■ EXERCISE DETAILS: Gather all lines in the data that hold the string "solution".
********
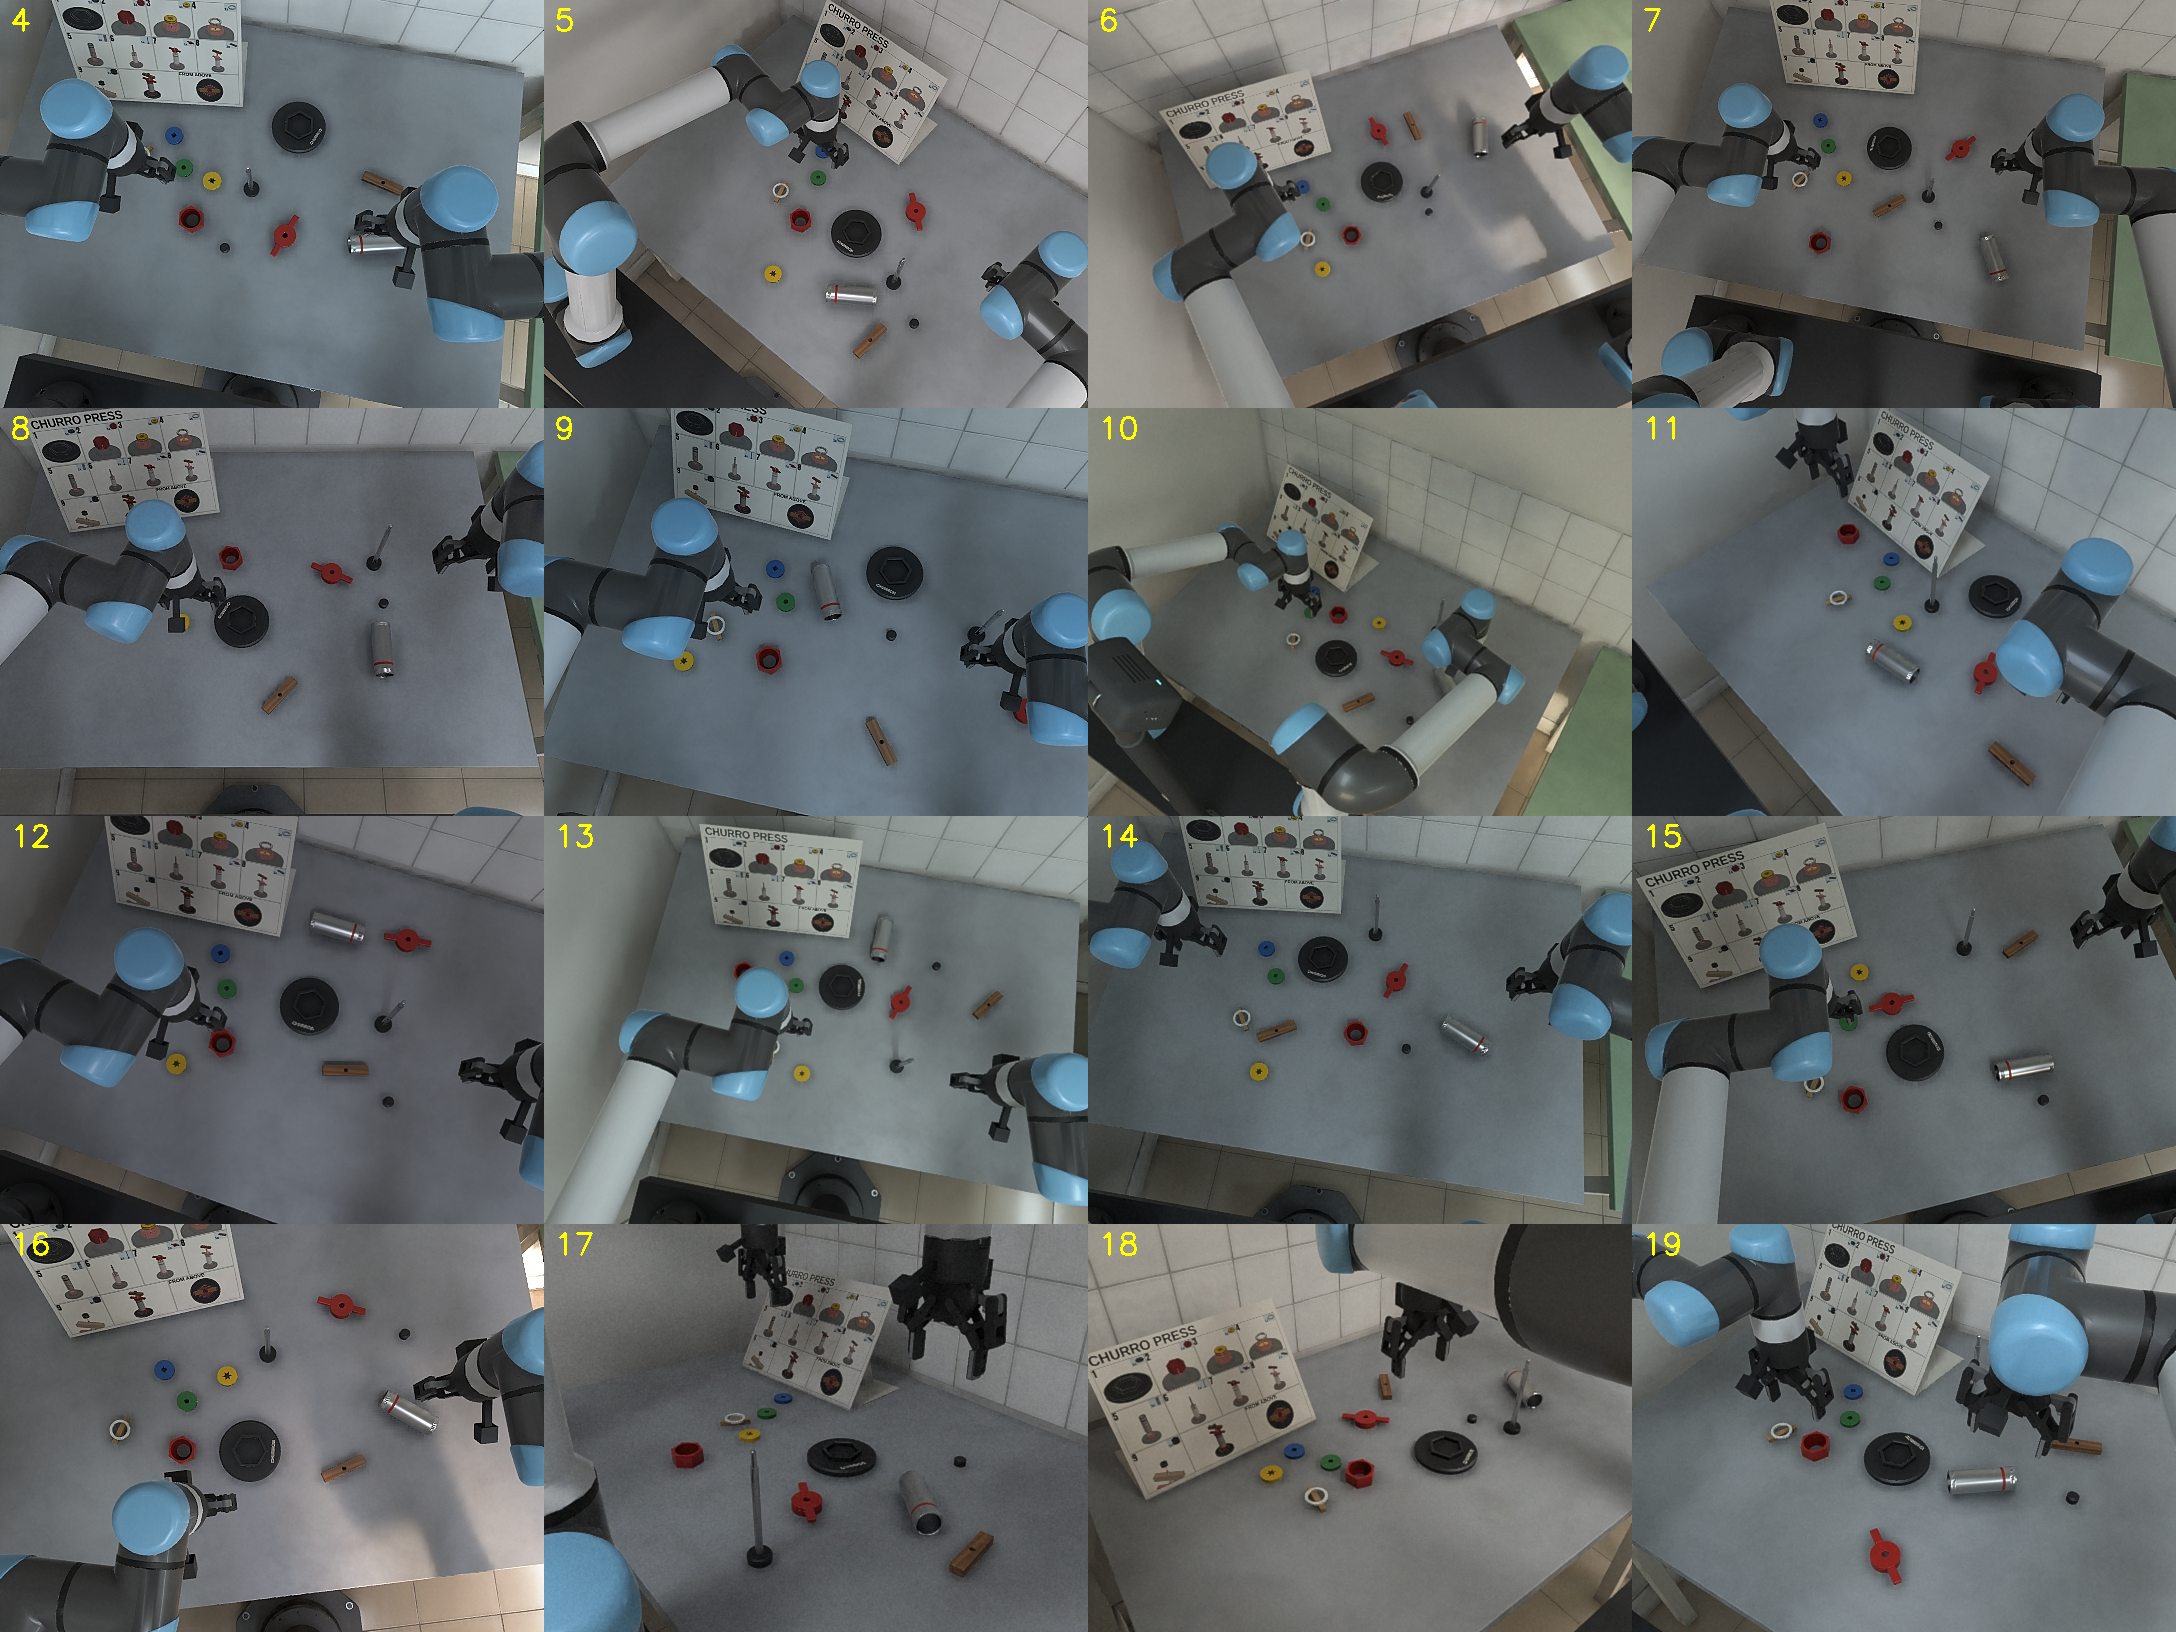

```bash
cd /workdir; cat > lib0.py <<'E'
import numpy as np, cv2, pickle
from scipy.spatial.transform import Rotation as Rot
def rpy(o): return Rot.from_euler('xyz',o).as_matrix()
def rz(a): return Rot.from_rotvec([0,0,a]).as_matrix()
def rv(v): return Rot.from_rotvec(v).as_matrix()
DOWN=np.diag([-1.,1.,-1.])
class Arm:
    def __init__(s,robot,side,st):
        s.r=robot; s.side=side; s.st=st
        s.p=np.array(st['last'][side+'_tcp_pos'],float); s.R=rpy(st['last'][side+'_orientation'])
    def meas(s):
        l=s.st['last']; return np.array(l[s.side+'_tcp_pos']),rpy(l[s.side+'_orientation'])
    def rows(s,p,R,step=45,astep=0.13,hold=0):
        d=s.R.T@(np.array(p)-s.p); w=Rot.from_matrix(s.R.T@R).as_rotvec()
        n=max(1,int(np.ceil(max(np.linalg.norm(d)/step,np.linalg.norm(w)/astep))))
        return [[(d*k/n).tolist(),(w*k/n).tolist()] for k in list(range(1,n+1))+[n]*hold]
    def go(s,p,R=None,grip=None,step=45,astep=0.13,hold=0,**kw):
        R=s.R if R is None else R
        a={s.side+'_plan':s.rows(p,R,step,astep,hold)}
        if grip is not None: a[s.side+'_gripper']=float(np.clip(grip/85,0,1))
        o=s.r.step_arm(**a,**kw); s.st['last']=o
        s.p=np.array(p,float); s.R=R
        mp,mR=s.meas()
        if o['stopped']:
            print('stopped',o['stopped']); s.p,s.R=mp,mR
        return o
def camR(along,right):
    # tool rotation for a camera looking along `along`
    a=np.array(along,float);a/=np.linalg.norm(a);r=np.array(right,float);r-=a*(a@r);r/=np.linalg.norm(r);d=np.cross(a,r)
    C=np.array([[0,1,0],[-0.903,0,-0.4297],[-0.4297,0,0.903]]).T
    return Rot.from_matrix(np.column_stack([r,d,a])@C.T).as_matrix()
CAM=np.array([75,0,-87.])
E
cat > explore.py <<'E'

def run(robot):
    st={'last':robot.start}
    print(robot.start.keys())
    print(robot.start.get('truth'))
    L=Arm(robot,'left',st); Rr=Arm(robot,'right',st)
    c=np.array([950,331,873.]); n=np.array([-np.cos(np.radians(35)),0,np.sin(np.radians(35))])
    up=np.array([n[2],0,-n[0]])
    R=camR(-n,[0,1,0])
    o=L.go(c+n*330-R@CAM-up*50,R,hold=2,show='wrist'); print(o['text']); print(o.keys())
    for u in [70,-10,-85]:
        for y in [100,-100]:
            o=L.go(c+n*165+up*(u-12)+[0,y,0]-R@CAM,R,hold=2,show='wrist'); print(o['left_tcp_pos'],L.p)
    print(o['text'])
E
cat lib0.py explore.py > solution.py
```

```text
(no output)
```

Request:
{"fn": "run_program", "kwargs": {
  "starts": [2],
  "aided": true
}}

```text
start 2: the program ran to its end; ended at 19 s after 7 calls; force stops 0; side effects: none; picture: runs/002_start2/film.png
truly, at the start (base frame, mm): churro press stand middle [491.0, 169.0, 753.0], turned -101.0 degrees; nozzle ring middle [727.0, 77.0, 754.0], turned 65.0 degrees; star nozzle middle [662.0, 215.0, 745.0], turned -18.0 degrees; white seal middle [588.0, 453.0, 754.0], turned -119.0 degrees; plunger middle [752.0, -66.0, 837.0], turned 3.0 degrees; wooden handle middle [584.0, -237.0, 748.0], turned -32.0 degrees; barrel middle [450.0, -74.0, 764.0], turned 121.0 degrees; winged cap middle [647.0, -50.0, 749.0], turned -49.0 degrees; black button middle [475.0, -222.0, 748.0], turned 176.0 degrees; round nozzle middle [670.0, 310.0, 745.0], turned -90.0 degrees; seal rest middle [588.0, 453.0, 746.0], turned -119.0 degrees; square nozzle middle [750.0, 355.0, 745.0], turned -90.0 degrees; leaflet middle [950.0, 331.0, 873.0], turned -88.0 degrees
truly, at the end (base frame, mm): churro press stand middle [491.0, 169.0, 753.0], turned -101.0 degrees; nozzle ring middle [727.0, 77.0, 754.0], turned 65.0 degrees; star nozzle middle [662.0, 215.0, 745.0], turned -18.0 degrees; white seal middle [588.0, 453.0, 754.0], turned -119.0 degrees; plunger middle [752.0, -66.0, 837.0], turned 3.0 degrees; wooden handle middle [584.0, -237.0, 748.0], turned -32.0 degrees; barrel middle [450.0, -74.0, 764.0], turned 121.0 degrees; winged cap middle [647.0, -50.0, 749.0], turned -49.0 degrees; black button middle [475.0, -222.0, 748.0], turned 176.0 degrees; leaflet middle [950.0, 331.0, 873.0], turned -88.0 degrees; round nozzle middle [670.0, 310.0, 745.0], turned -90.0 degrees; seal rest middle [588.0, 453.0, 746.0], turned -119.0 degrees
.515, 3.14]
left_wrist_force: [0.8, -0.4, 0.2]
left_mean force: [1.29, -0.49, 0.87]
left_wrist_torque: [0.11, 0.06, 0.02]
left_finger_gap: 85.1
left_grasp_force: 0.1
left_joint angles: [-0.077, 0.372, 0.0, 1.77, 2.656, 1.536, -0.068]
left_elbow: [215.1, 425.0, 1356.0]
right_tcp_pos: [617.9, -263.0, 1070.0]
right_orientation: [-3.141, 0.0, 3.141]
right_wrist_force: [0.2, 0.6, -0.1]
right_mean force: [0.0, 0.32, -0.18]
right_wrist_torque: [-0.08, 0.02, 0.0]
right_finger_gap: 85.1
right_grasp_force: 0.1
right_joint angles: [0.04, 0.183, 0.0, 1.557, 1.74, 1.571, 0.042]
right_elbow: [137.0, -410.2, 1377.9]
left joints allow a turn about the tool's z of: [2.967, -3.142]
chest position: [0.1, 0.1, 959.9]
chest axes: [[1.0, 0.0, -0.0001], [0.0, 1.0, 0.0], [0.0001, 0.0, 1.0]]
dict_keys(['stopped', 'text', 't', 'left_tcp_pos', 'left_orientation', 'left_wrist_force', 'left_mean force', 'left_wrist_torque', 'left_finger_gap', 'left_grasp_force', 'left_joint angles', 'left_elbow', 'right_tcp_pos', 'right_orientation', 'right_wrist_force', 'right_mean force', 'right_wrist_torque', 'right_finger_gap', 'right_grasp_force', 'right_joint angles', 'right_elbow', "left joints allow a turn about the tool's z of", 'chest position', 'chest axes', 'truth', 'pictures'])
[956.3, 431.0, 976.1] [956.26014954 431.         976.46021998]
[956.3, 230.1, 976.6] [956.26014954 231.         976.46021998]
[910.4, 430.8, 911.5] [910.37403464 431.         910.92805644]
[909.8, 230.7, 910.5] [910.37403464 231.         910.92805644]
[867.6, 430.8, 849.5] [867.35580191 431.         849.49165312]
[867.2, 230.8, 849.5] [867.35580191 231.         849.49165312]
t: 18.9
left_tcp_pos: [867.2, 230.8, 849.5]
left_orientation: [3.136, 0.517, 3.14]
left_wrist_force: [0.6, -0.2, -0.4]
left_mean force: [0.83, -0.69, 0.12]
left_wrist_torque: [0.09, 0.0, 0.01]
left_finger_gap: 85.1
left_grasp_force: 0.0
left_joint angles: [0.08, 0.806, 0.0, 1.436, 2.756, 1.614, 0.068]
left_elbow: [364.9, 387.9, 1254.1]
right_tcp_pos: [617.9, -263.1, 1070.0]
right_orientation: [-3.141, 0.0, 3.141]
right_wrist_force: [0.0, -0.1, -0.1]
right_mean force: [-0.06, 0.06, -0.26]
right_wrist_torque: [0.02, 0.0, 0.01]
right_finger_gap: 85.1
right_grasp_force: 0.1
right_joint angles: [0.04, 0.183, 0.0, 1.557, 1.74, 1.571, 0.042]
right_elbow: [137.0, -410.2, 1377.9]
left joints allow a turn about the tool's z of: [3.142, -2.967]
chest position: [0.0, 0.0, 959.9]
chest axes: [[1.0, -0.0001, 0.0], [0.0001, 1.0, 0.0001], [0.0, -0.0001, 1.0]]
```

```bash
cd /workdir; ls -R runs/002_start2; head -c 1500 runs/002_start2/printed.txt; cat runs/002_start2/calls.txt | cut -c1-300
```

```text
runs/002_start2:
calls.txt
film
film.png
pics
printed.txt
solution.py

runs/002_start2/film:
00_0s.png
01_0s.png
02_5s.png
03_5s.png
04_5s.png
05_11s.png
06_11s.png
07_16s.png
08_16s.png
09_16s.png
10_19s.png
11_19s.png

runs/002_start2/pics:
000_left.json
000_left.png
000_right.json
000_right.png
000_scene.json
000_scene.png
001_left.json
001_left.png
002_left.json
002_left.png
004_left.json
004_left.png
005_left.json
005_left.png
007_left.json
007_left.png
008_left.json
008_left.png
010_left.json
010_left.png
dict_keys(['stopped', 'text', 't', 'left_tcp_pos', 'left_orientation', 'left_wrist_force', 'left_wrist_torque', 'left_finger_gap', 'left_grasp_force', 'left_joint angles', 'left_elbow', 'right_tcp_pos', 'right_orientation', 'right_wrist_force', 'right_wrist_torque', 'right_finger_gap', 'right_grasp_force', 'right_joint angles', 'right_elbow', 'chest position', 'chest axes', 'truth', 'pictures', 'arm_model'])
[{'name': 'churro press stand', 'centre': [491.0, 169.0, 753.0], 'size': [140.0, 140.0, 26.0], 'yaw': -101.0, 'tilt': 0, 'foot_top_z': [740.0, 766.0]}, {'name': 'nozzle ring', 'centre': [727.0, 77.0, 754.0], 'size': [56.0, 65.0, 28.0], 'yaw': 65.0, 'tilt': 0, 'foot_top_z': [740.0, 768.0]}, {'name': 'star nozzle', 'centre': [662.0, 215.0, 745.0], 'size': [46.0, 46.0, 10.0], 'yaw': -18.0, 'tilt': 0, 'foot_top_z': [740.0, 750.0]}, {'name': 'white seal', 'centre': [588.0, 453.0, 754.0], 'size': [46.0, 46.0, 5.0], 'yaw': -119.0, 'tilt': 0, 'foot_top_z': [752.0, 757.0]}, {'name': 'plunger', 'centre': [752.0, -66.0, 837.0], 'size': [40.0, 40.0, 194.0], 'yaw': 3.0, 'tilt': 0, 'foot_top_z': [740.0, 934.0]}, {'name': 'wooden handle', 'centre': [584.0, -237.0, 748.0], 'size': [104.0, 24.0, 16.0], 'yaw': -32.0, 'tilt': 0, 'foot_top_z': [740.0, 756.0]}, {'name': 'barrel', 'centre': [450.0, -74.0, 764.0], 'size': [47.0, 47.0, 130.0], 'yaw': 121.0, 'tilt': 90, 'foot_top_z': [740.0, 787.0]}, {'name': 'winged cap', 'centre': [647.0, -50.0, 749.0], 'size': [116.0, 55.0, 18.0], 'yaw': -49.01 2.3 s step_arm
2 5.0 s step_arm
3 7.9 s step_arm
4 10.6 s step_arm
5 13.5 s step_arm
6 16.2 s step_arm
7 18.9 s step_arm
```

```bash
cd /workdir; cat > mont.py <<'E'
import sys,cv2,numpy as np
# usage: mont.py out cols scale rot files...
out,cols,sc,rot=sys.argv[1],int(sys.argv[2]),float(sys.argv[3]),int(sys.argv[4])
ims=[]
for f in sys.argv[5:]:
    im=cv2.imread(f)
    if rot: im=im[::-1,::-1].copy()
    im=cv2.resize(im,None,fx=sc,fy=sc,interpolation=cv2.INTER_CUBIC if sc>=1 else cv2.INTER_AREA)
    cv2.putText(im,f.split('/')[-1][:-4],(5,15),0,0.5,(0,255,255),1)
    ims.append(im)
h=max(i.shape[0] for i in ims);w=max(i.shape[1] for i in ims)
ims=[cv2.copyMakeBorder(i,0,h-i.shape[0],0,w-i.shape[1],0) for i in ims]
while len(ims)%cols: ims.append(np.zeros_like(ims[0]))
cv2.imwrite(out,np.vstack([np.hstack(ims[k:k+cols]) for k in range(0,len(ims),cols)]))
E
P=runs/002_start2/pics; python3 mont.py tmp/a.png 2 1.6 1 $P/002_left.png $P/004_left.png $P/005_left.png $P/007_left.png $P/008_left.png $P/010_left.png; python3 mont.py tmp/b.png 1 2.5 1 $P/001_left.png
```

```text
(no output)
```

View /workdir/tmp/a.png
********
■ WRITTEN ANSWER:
cat lib0.py explore.py > solution.py
solution.py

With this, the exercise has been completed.